Darcy has been making comments about getting Joe Bob into a Ken costume all night, and she makes good when it comes time for the second movie of the night. More specifically, and aptly, a Cowboy Ken costume. She joins him as Demon Barbie, unfortunately without the full face of paint we saw on Joe Bobhausen. 

Seemingly freed from the effects of demon liquor, Joe Bob launches fully into an educational rant on the history of Samhain and poppers. No, not those poppers. I know, Darcy was disappointed too. Dumping a pumpkins worth of toys onto the table, he challenges Darcy to a game. They argue about the rules as Joe Bob continues his lecture about Gaelic spirits and jump-scares.

A photo of Halloween popper toys. The are small figures on a spring with a suction cup.
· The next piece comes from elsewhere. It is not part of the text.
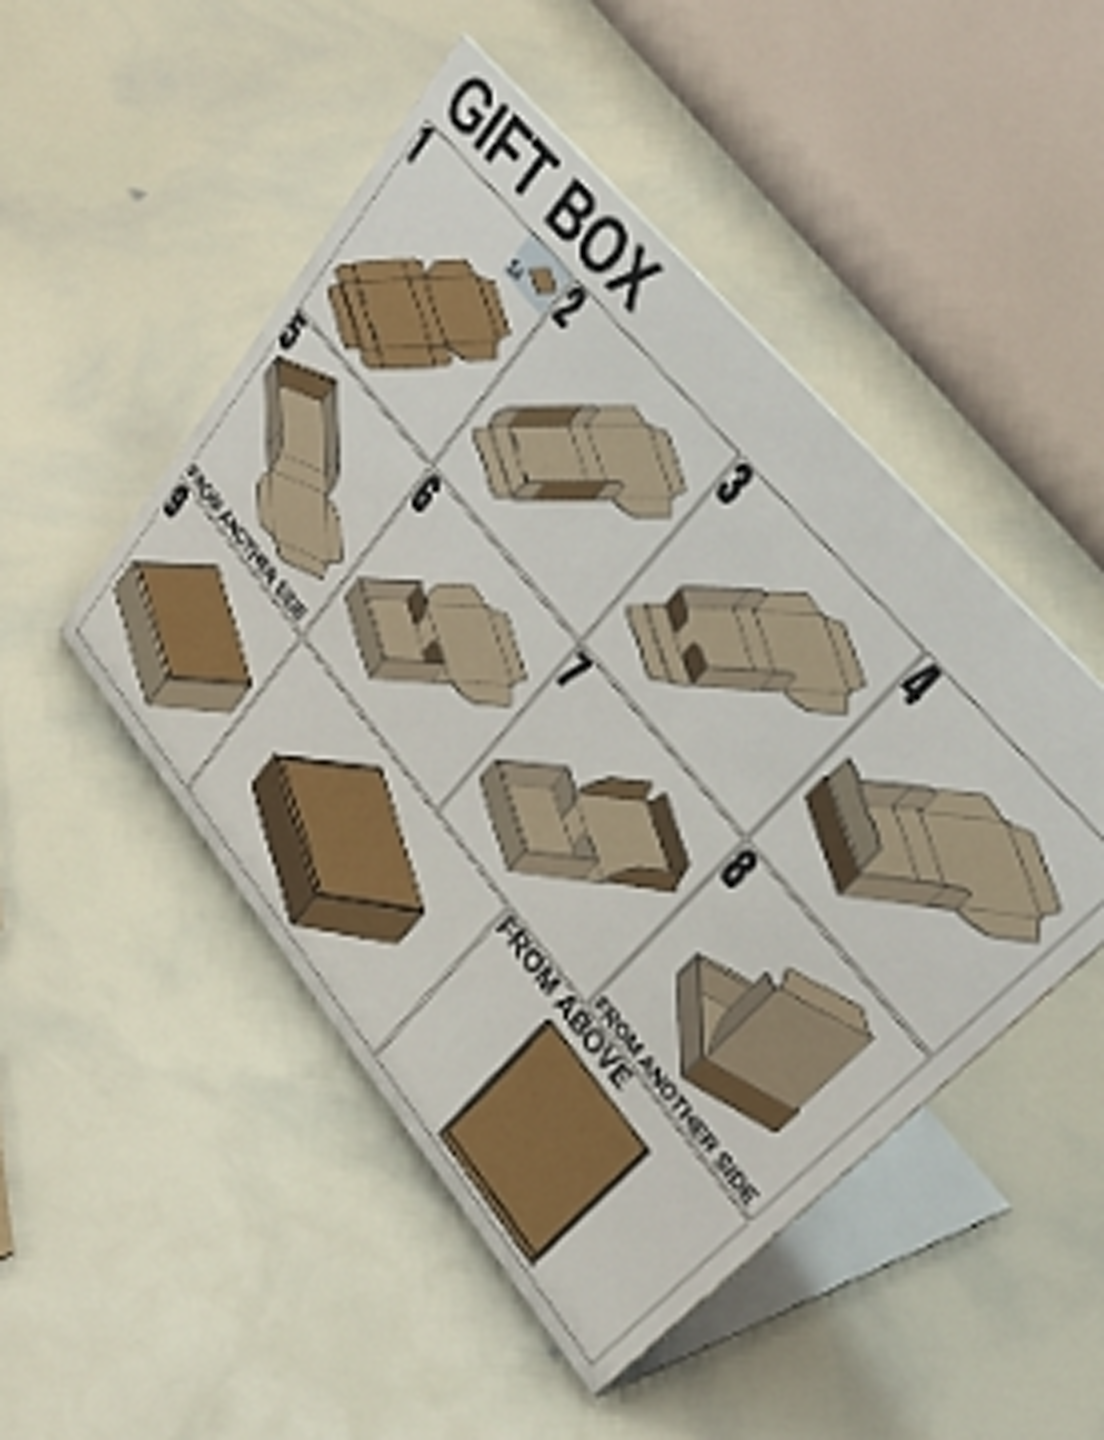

There are bats, mummies, pumpkins, ghosts, and frankenstein heads.
These poppers.

When he picks up an eyeball shaped popper, Darcy remarks, “That’s some Art the Clown type shit.” This is the cue he needs to finally introduce the movie. All Hallows’ Eve is an anthology horror set fittingly on Halloween night. Babysitter Sarah (Katie Maguire) and her charges Tia (Sydney Freihofer) and Timmy (Cole Mathewson) watch a VHS tape found in Timmy’s candy bag and unknowingly invite terror into their lives.

A poster for All Hallows' Eve. It shows Art the Clown holding a bloody meat cleaver. The text reads "All Hallows' Eve" and "Come out and play."
Oh Warriors….

If you’ve seen Terrifier or Terrifier 2, you’re familiar with Leone’s blood splattered style of filmmaking. This film is no exception. The Drive-In Totals include but are not limited to: 1 bloody mud monster, stomach slicing with bloody fetus, monster-face skeleton army, gratuitous rotten egg vandalism and upchuck fu. “Four stars. Joe Bob says check it out.” 

Barbie World

Joe Bob questions why he is wearing a Cowboy Ken costume because he feels Ken is the bad guy in the movie. Darcy corrects him and says Ken isn’t necessarily bad. He simply “represents the patriarchy,” she pauses before adding, “…perfect for you.” When Joe Bob feigns ignorance on what the patriarchy is, Darcy smartly tells him to “go read one of [his] books.”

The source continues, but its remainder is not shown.